In other forward calendar news, Bank Nederlandse set price talk for a planned benchmark offering of notes (Aaa/AA+) due Oct. 29, 2018 in the area of mid-swaps plus 30 bps, according to a market source.

The deal is set to price on Tuesday.

Bookrunners are Morgan Stanley & Co. LLC, Nomura, RBC Capital Markets LLC and TD Securities.

The local government funding agency is based in the Hague, the Netherlands.

Citigroup notes steady

Citigroup’s 3.3% senior notes due 2025 were unchanged at 156 bps bid, a market source said.
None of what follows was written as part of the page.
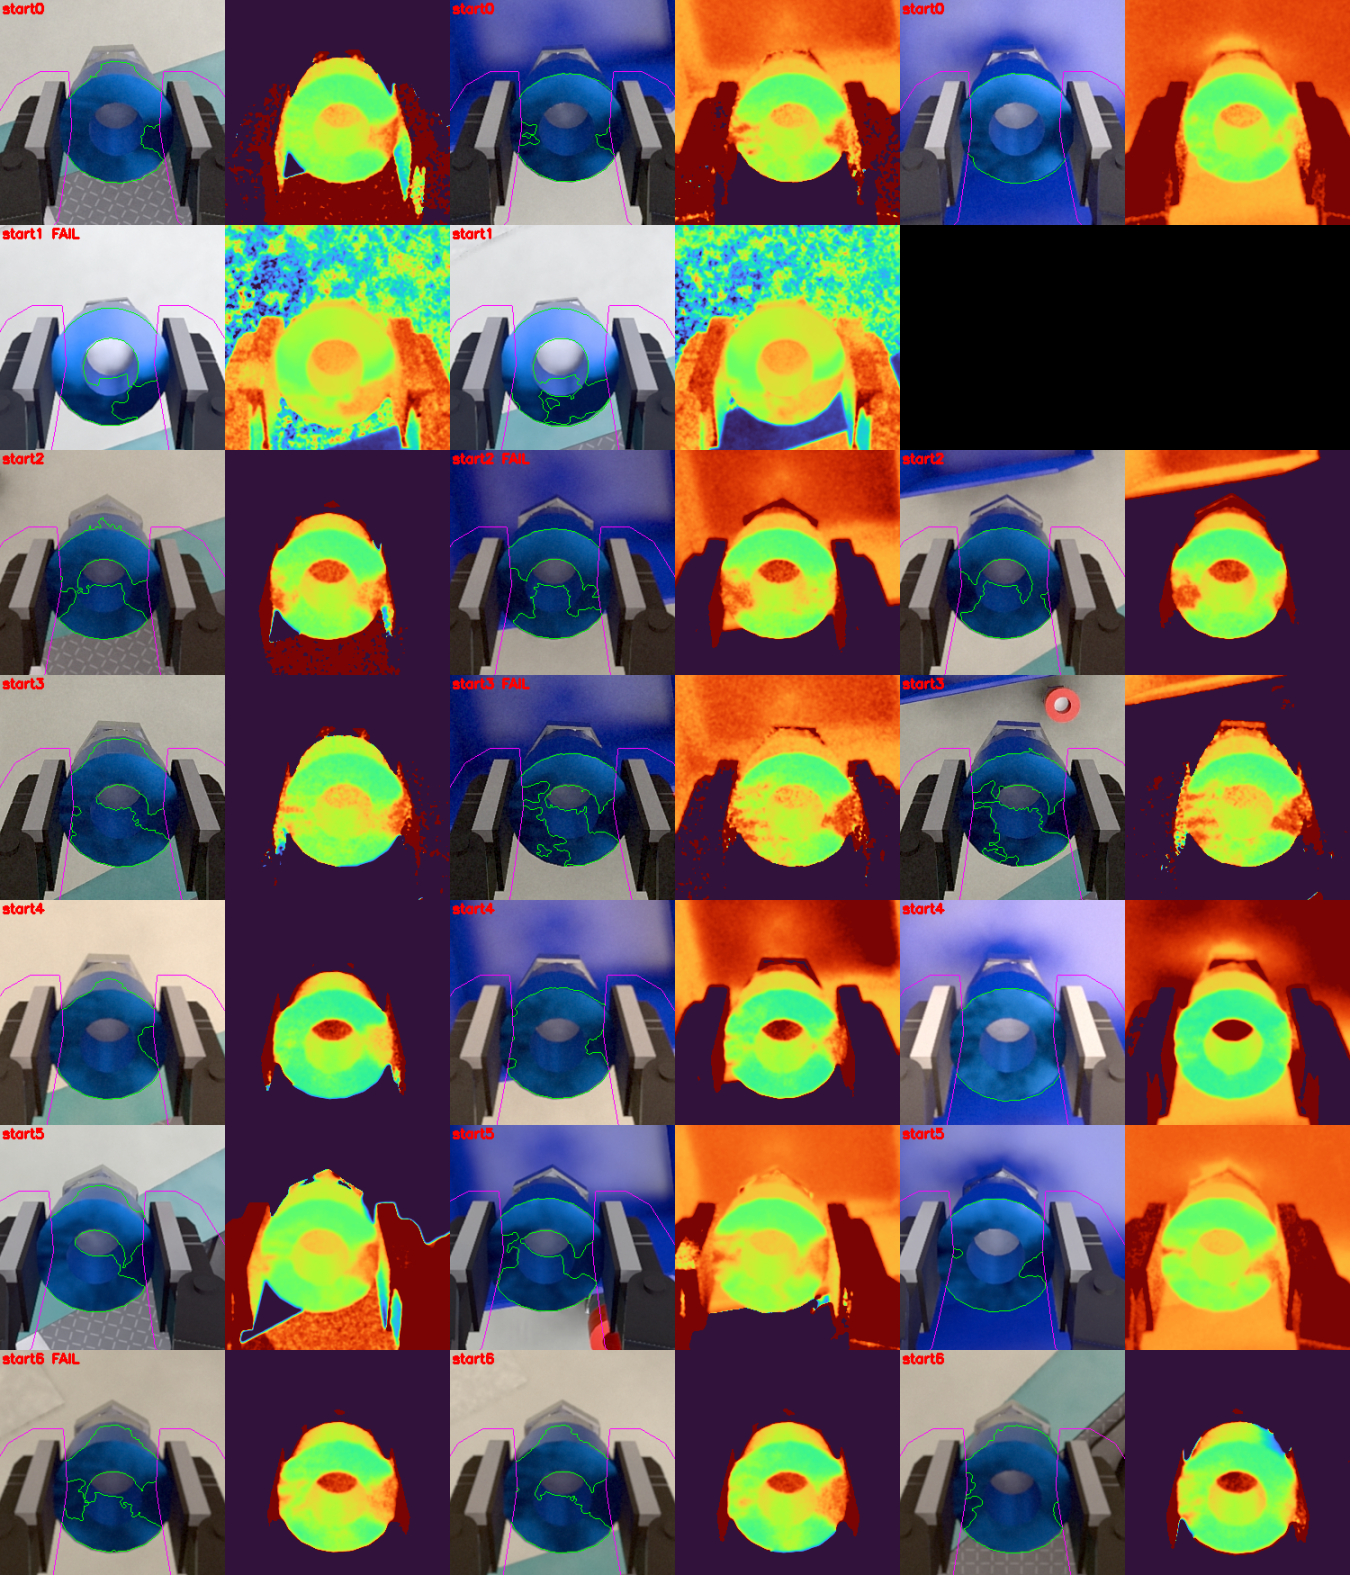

Citigroup sold $1.5 billion of the notes (Baa2/A-/A) on April 22 at Treasuries plus 135 bps.

The investment bank is based in New York.

Bank of America softens

Bank of America’s 3.875% senior notes due 2025 eased 4 bps to 167 bps bid during the session, a source said.

Bank of America sold $2.5 billion of the notes (Baa1/A-/A) on July 27 at a spread of 167 bps over Treasuries.

The financial services company based in Charlotte, N.C.

Intel firms

Intel’s 3.7% notes due 2025 firmed 3 bps to 116 bps bid in secondary trading on Monday, according to a market source.

Intel sold $2.25 billion of the notes on July 22 at a spread of Treasuries plus 140 bps.

The company’s 4.9% bonds due 2045 traded 2 bps better at 173 bps bid.

The bonds priced in a $2 billion tranche at Treasuries plus 185 bps in the July 22 offering.

Intel is a semiconductor chip maker based in Santa Clara, Calif.

Apple tightens

Apple’s 3.2% notes due 2025 firmed 3 bps to 93 bps bid in the secondary market, a source said.

Apple sold $2 billion of the notes on May 6 at a spread of Treasuries plus 100 bps.

The company’s 4.375% notes due 2045 headed out 2 bps tighter at 140 bps bid.

Apple sold $2 billion of the bonds in the May 6 offering at 140 bps over Treasuries.

The computer and mobile communications device company is based in Cupertino, Calif.